Yago Ravel, de 19 anos, era um soldado do Comando Vermelho (CV) e fazia parte do grupo armado que atuava na linha de frente da defesa do tráfico na região do Complexo do Alemão. Com cerca de 2,2 mil seguidores nas redes sociais, o traficante costumava ostentar fotos com motos de luxo (como BMWs), fuzis e cigarros de maconha.
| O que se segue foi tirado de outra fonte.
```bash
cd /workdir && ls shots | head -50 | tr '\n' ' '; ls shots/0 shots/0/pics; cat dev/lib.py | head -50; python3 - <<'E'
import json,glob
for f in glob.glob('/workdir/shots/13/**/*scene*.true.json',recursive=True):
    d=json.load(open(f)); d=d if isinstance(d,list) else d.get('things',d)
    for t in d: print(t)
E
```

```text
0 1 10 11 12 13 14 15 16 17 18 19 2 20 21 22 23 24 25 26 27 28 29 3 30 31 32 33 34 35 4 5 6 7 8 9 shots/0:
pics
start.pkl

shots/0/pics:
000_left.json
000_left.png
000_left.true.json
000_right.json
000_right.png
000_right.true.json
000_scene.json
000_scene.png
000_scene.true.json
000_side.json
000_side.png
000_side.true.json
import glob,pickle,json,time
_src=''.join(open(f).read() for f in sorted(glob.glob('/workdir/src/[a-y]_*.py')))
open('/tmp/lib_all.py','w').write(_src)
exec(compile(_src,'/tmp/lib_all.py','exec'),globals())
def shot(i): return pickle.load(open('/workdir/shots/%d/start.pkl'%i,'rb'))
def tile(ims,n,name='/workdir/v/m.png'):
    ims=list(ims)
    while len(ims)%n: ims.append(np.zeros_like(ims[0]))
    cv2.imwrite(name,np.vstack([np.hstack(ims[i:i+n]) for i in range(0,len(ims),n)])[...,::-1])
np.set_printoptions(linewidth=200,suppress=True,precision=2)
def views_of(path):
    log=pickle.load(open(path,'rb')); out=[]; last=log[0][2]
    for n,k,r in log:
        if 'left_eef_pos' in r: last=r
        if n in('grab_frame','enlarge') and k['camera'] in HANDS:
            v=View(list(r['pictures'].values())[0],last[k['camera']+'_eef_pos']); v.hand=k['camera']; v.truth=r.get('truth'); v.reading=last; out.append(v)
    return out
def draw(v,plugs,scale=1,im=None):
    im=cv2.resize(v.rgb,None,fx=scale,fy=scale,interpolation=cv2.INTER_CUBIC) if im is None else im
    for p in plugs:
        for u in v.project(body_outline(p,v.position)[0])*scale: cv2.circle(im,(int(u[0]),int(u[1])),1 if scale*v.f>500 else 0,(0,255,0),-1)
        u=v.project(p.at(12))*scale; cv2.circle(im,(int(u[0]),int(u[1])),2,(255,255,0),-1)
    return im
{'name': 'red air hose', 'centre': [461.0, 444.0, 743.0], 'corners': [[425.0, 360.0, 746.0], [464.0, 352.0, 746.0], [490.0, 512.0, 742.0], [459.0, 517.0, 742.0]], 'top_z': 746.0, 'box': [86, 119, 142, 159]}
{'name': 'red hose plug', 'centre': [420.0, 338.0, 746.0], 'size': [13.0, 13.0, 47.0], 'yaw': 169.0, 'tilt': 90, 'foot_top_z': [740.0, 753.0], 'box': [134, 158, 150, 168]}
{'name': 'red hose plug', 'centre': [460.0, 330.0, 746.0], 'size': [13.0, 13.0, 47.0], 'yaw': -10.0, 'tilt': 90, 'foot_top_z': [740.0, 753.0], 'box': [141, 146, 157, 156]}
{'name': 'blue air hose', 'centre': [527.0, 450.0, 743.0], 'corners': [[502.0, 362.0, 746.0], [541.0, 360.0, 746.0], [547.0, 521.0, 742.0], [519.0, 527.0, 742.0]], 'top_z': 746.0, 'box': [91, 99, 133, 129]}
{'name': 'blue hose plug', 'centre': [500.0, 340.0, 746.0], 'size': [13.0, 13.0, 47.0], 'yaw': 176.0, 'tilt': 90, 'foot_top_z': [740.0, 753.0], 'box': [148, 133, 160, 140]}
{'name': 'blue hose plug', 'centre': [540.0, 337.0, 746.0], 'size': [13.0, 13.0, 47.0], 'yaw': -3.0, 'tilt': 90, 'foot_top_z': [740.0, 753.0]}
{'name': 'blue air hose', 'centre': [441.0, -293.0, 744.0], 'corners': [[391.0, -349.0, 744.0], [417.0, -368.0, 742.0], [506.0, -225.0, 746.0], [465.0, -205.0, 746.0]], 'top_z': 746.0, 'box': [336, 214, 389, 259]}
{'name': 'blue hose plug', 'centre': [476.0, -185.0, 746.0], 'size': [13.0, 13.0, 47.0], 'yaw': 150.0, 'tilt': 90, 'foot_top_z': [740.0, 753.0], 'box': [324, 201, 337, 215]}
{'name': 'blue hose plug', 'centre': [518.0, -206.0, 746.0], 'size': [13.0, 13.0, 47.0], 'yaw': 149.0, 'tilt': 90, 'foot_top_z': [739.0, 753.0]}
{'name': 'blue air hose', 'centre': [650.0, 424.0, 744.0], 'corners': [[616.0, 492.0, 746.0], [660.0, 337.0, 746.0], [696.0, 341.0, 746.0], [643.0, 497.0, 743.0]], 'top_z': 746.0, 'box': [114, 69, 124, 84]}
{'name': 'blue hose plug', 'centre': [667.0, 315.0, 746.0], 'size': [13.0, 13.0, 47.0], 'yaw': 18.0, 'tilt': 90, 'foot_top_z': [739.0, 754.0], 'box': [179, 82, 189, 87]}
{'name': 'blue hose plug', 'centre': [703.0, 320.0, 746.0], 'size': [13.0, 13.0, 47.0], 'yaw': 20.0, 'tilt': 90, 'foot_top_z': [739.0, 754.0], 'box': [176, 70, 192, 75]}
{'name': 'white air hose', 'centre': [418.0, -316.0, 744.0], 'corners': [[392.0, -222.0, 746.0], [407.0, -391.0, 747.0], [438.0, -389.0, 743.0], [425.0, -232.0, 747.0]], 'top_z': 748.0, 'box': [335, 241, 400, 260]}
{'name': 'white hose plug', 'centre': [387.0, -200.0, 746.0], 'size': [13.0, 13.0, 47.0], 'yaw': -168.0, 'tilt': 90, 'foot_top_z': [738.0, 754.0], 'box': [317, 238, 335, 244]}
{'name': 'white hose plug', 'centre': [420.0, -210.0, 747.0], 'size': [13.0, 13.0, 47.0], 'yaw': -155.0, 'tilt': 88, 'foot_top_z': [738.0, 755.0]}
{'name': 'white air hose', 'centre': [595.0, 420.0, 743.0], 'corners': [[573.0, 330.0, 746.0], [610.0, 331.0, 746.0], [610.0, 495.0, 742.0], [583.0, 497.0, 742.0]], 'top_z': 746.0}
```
Seu corpo foi encontrado vestido com fardamento militar camuflado próximo ao local da decapitação.
A Certidão de Óbito e a Versão da Mãe
A certidão de óbito do jovem aponta a causa da morte como “secção medular cervical, múltiplos ferimentos cortantes e fraturas de ossos da face”. O atestado detalha ainda “ruptura do cabo cabeludo com secção medular e exposição do conteúdo encefálico”.
Em um forte desabafo na frente do Instituto Médico Legal (IML), a mãe do traficante, Rakhel Rios, alegou que seu filho foi espancado antes de ser decapitado, afirmando que o corpo não apresentava marcas de tiros. “Cortaram a cabeça e botaram em uma estaca de troféu”, disse ela.
Contexto da Megaoperação
A ação conjunta das polícias do Rio de Janeiro e do Pará, considerada a mais letal da história fluminense, resultou na morte de 117 suspeitos e na prisão de 83. Quatro policiais (dois do Bope e dois da Polícia Civil) também morreram na megaoperação.